A slow, pensive smile grows on his face. Ah, so she could be vengeful, too.

"I'm beginning to think you'll never let me win," he says huskily. She unlocks her door and tilts her head at him.

"Well..." She shrugged, and then finally asked, "Would you like to play another game?"

He nods once. "I'll be collecting my winnings," he promised. Beth laughs under her breath as she guides him into the room, and he realizes he has known her forever. He recognized her in her tenacity, in her troubles, in her losses and victories, and he has deemed her as an equal ever since he has met her. He was her and she was him.

He was setting up the luxurious board set on her game table when he heard her clear her throat. Looking up, the sight of her coming out of the bathroom made his mouth dry.


"I usually don't do this," Beth says nervously, fumbling with the lace hem of her maroon slip. "But I feel as if I've known you for a long time, Vasily. And I don't want to regret this in the morning—"

Vasily crosses the space between them with large strides. One of his hands make its way to cradle the back of her neck and the other around her slim waist. He pulls her to him and their lips are a breath away.

"I would give you the world, Beth," he whispers, their gazes affixed. "All sixty-four squares."

Her eyes leave his, only to take a quick look at his lips, then back again. "I don't want to regret this," she tells him again. He can feel her heart thudding against his chest. The palms of her hands settle on the front of his crisp, linen shirt then make their way up his shoulders, then around his neck. "I want us to last."

"If you kiss me now, I am yours," he says, giving her an opening. He felt vulnerable, but so, so strong. "It is your choice."

He doesn't feel nervous. He doesn't see hesitation or regret when Beth tiptoes to capture his lips in a soft, open-mouthed kiss.

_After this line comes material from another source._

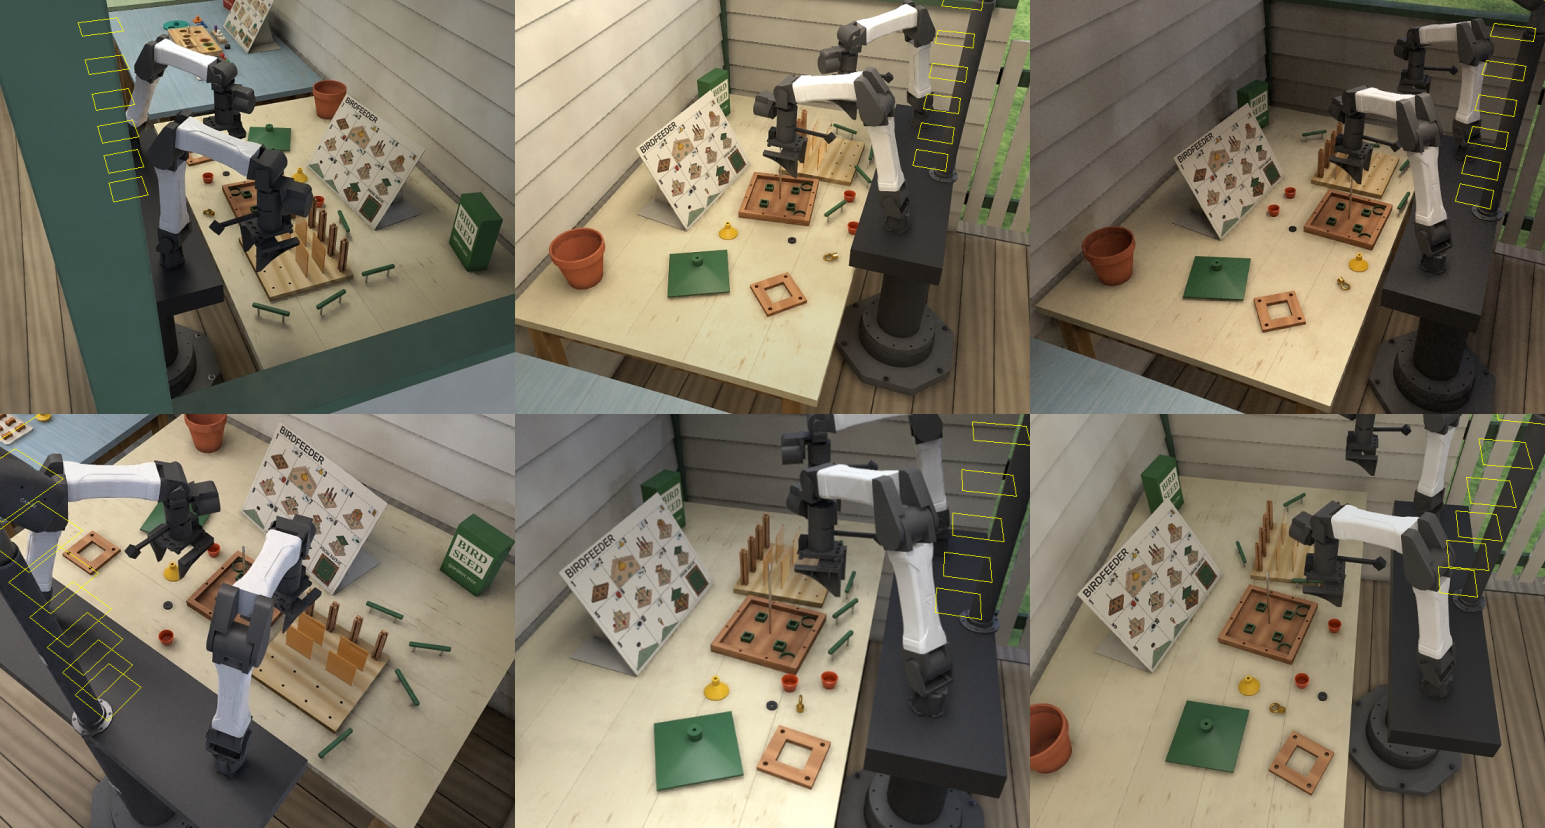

"All my life I feel like I am learning, looking, or lost," she whispers when they finally part. "But with you it feels like instinct." Her breaths fan hot against his skin. "Do you know what I mean?"

He smiled and dove in to catch her in another liplock. "Yes, koroleva, I do."

He was a scholar, and she was his mate. A queen's gambit for all the world to see, and he would accept her offer shamelessly.

He would study her for the rest of his life.


Ten Years Later

A camera flashes. "Mr. Borgov – how does it feel to be at nearly equal odds with Mrs. Harmon after all these years? Your current standing is 28-30, 20 draws, in your favor."

"I fear that my wife will be most merciless at our game tonight," he replies dryly. The room of reporters erupt into chuckle. He meets the gaze of the redheaded prodigy next to him. "You can expect a phenomenal game, as always. I'm told she has prepared the worst chokehold for later. That even Bobby Fischer would be astounded."

"I have," Beth confirms into the mic with a wink thrown his way. "He definitely won't know what hit him."

Vasily couldn't help the smirk that showed on his face. If only she knew.


Notes: Koroleva is Russian for queen.